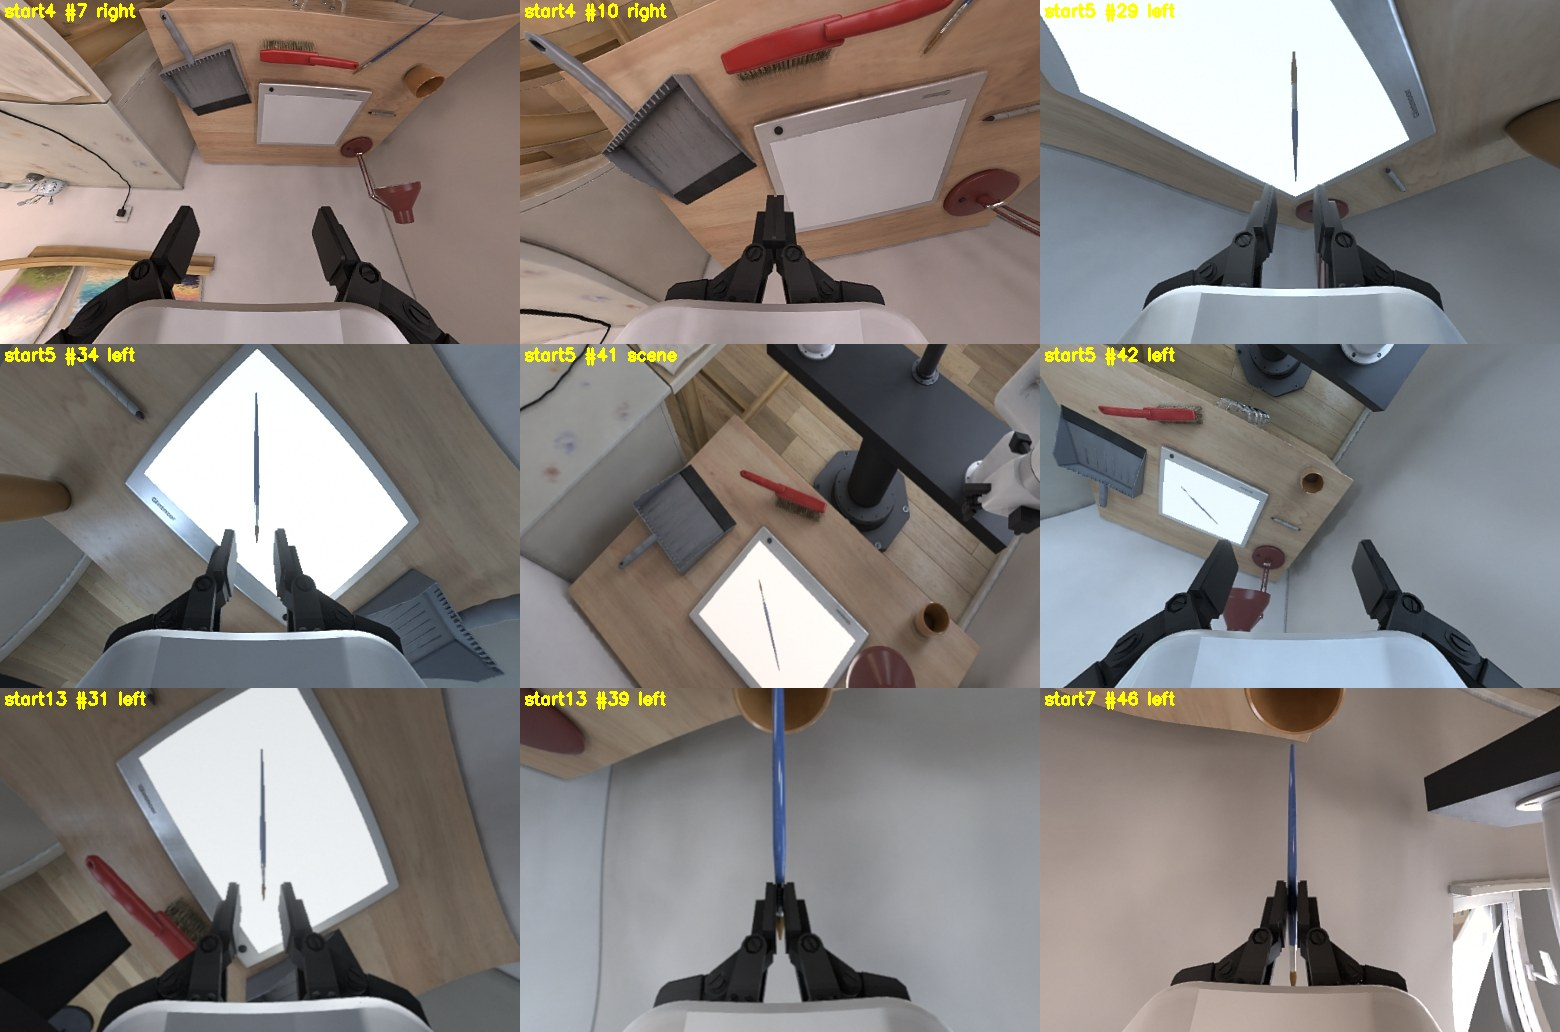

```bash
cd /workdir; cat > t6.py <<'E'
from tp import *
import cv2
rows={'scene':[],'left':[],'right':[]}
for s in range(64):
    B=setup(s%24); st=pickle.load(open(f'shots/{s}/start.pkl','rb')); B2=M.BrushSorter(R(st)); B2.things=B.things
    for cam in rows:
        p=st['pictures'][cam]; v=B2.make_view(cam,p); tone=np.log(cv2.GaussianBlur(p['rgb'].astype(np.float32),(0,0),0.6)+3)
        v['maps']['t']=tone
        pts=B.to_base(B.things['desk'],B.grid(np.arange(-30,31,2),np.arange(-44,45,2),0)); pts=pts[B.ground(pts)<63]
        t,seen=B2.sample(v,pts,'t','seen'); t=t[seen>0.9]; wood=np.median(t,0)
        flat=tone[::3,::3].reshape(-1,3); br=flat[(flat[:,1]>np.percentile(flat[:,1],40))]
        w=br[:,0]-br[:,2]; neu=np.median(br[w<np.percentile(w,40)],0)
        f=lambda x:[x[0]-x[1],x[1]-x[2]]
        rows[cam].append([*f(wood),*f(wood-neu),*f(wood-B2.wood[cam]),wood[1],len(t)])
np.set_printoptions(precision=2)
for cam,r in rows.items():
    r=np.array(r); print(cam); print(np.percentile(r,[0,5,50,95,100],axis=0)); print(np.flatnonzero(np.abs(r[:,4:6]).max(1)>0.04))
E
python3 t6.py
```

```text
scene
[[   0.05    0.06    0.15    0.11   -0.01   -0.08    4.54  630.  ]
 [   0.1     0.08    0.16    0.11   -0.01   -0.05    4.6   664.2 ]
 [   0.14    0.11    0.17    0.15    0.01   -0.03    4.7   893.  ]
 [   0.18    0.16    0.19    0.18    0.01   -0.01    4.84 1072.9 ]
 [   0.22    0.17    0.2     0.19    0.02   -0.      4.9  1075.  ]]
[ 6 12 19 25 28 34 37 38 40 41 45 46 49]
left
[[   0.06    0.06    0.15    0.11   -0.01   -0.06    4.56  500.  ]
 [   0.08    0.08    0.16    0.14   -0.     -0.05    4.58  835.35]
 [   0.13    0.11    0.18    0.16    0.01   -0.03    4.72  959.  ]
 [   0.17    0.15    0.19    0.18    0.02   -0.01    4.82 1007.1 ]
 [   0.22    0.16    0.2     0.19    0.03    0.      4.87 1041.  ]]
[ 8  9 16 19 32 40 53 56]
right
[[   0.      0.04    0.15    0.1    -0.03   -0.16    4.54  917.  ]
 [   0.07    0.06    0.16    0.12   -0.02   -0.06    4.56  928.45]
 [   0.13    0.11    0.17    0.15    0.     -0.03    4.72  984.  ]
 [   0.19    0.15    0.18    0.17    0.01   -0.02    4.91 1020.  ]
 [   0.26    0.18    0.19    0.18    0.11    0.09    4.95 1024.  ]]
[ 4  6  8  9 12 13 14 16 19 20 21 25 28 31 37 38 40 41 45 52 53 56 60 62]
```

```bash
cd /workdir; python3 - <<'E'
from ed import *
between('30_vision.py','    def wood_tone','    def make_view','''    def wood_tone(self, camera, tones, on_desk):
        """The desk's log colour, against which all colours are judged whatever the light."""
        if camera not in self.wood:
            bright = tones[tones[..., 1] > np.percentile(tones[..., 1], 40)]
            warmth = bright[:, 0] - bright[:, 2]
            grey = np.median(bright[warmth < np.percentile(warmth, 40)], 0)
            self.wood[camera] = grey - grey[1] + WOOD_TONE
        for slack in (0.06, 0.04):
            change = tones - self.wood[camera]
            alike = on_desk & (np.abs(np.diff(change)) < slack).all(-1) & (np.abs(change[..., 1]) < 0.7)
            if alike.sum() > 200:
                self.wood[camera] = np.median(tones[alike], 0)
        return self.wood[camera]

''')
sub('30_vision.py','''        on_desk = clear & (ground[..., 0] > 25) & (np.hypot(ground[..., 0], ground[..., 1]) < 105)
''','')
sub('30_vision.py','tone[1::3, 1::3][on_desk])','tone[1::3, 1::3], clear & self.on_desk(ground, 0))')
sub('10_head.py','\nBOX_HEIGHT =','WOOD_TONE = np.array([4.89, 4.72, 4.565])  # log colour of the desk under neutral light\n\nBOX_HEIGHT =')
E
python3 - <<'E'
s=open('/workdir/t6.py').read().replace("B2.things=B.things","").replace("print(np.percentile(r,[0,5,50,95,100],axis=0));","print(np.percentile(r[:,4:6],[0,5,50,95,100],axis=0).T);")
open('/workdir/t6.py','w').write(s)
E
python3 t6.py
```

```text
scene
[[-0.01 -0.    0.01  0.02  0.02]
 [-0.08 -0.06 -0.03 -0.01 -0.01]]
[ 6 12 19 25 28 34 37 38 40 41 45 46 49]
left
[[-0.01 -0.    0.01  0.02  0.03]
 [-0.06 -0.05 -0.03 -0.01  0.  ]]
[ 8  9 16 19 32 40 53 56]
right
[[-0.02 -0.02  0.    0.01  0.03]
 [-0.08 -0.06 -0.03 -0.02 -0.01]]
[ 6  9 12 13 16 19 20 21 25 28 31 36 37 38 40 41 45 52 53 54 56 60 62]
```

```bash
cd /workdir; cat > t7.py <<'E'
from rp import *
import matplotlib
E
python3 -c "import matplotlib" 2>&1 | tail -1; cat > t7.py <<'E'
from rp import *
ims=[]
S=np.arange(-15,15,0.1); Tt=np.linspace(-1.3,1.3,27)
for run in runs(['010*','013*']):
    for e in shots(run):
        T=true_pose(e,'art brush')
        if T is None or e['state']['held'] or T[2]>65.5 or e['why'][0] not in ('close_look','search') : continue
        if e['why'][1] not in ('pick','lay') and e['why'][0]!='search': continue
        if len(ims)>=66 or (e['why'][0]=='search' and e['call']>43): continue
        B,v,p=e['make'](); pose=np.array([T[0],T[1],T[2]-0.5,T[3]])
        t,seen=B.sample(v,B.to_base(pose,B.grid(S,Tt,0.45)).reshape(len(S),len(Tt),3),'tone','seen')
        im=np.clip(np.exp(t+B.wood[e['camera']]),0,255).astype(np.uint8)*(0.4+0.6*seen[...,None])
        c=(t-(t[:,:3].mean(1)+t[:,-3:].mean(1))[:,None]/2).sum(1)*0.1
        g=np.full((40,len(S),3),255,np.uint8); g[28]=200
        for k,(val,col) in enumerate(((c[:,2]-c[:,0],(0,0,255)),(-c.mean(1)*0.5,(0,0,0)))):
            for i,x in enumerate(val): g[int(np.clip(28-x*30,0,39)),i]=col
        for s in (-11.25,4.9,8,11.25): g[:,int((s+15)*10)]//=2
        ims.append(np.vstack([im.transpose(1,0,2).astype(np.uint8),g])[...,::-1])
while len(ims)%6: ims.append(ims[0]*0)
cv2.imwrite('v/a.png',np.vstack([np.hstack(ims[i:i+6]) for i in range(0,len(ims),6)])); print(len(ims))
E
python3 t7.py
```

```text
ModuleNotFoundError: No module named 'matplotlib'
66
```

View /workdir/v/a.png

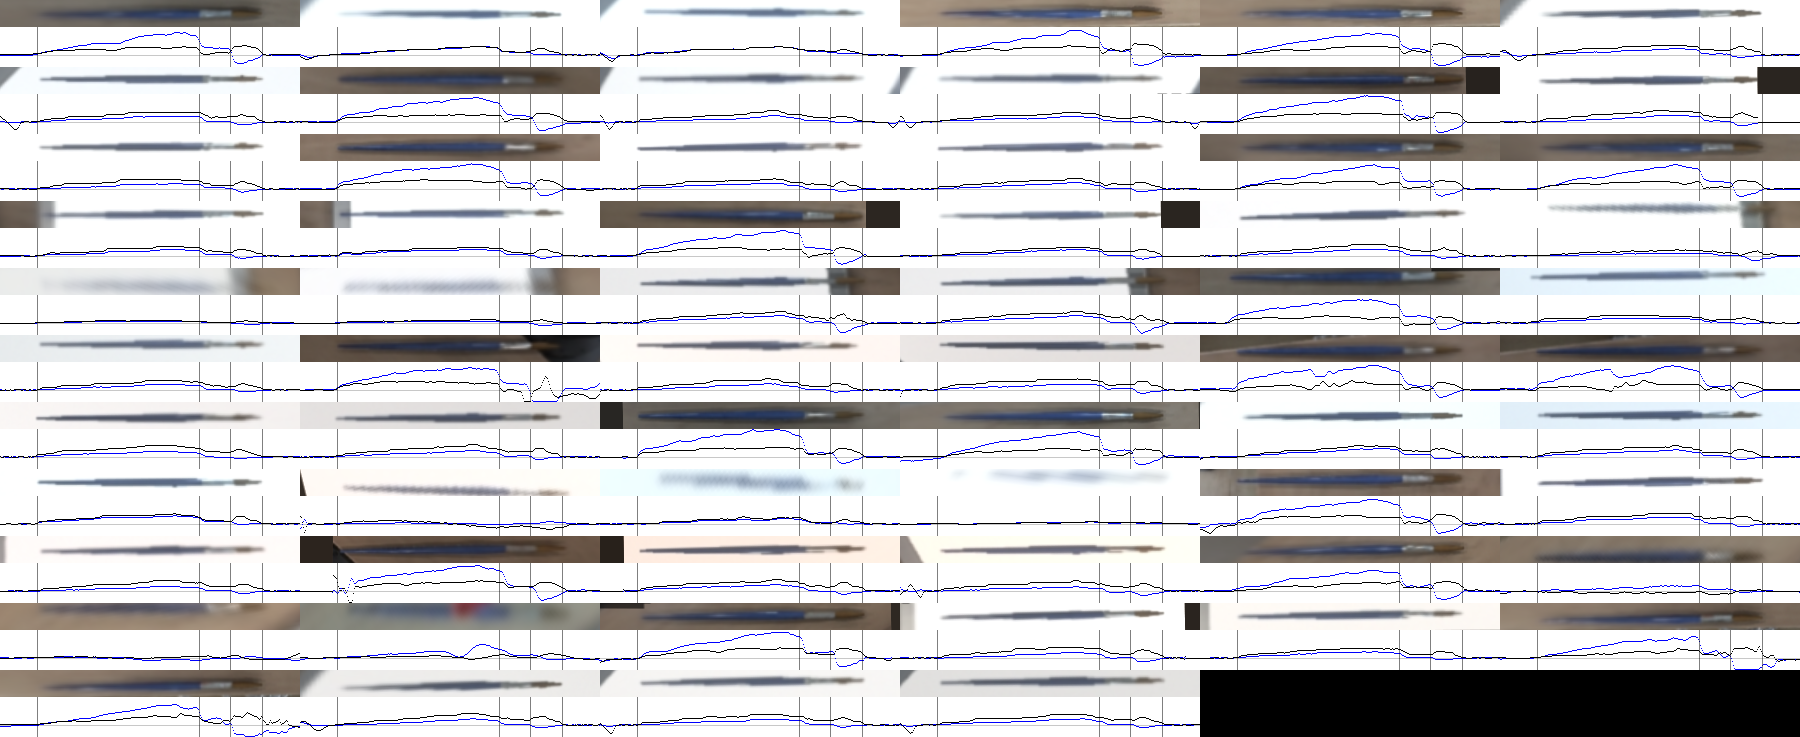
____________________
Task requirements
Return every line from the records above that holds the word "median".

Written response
        t,seen=B2.sample(v,pts,'t','seen'); t=t[seen>0.9]; wood=np.median(t,0)
        w=br[:,0]-br[:,2]; neu=np.median(br[w<np.percentile(w,40)],0)
            grey = np.median(bright[warmth < np.percentile(warmth, 40)], 0)
                self.wood[camera] = np.median(tones[alike], 0)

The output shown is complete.